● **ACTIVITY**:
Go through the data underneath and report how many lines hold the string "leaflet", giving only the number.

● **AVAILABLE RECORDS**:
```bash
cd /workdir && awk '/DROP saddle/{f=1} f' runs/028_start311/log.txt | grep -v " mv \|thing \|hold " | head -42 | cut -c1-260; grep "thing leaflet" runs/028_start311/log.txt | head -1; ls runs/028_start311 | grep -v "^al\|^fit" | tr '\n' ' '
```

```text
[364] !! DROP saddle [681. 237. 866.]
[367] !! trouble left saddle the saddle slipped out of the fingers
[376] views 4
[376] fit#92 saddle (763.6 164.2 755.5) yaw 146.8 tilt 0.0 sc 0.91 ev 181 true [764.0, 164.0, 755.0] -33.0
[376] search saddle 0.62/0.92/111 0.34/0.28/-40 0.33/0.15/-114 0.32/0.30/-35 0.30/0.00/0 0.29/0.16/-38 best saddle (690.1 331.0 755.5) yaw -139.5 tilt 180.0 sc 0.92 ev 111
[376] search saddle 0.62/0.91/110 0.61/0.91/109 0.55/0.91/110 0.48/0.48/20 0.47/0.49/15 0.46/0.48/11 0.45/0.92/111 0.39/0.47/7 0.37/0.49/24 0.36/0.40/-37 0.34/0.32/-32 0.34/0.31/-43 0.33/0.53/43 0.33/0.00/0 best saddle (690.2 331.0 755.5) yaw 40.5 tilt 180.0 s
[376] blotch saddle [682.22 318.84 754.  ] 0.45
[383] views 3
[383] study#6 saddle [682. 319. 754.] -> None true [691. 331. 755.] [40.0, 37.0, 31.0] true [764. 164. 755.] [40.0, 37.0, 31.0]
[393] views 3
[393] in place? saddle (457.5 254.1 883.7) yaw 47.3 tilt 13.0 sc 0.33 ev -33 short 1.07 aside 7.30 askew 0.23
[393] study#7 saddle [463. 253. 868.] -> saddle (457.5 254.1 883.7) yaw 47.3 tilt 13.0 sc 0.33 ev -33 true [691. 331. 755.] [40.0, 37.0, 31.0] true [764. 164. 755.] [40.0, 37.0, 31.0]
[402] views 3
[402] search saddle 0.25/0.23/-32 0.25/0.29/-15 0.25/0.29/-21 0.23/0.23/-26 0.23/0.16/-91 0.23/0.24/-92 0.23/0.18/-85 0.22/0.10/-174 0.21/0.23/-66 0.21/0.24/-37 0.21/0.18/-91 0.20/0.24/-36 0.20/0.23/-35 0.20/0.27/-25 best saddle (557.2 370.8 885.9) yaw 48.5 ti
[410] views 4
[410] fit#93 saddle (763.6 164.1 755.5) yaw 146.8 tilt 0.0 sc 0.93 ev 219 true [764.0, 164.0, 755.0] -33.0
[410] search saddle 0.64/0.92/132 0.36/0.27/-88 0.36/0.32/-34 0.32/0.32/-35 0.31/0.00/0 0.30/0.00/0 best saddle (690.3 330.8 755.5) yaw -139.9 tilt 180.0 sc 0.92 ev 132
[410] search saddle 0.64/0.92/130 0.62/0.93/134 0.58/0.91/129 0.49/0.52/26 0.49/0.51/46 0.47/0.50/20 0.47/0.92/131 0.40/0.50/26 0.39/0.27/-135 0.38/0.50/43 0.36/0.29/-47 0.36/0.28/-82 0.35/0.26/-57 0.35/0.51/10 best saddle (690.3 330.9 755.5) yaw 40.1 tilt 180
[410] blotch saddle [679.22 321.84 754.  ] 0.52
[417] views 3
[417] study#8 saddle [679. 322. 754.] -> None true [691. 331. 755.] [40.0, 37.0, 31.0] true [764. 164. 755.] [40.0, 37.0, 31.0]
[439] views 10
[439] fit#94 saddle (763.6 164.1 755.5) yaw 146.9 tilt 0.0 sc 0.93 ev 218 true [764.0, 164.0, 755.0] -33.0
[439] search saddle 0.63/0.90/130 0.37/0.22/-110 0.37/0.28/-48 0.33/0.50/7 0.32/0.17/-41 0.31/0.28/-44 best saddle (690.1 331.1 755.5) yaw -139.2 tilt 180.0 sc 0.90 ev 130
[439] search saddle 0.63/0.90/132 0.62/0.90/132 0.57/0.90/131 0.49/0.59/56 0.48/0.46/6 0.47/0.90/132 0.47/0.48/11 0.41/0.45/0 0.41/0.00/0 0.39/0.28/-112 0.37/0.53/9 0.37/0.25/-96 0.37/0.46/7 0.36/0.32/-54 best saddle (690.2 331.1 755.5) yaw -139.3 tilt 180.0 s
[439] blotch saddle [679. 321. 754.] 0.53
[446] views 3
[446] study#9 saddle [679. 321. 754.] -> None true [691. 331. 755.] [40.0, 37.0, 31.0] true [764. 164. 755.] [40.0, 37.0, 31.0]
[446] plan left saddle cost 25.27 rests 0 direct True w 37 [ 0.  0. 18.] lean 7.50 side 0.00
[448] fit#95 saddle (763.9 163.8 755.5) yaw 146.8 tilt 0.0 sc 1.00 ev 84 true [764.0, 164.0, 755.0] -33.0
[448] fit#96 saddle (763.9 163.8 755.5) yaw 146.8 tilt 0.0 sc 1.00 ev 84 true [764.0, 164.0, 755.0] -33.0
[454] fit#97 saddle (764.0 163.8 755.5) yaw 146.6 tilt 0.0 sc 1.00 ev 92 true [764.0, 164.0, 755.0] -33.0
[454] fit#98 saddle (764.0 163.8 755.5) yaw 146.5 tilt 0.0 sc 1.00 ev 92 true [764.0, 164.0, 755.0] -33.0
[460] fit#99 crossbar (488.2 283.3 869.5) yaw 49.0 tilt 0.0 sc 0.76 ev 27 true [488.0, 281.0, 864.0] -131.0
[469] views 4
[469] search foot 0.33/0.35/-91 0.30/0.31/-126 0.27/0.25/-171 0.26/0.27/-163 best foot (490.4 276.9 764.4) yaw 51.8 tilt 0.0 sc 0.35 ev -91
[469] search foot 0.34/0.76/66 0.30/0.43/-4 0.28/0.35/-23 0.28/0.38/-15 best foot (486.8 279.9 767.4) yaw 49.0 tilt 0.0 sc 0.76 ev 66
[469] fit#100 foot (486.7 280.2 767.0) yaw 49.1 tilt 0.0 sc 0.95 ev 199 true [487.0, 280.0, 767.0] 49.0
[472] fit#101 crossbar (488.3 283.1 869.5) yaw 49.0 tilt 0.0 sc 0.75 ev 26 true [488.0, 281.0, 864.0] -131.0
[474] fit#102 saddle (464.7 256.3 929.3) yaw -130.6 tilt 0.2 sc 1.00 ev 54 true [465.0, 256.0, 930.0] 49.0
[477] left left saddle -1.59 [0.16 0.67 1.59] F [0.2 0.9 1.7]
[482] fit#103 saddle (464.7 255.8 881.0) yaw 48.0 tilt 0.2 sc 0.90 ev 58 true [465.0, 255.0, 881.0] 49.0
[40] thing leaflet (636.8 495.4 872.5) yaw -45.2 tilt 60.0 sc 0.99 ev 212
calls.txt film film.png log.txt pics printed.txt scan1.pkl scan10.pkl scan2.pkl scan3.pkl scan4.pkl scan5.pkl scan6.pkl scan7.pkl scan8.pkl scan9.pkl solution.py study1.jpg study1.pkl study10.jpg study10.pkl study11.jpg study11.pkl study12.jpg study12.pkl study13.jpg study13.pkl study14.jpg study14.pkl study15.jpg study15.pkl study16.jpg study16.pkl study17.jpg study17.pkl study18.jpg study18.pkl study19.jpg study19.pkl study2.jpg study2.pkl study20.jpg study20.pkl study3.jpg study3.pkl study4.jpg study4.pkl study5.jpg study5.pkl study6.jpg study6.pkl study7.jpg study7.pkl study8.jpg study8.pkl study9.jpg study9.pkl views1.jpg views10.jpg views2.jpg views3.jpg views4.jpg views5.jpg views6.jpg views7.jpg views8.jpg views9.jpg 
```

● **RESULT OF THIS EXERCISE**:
2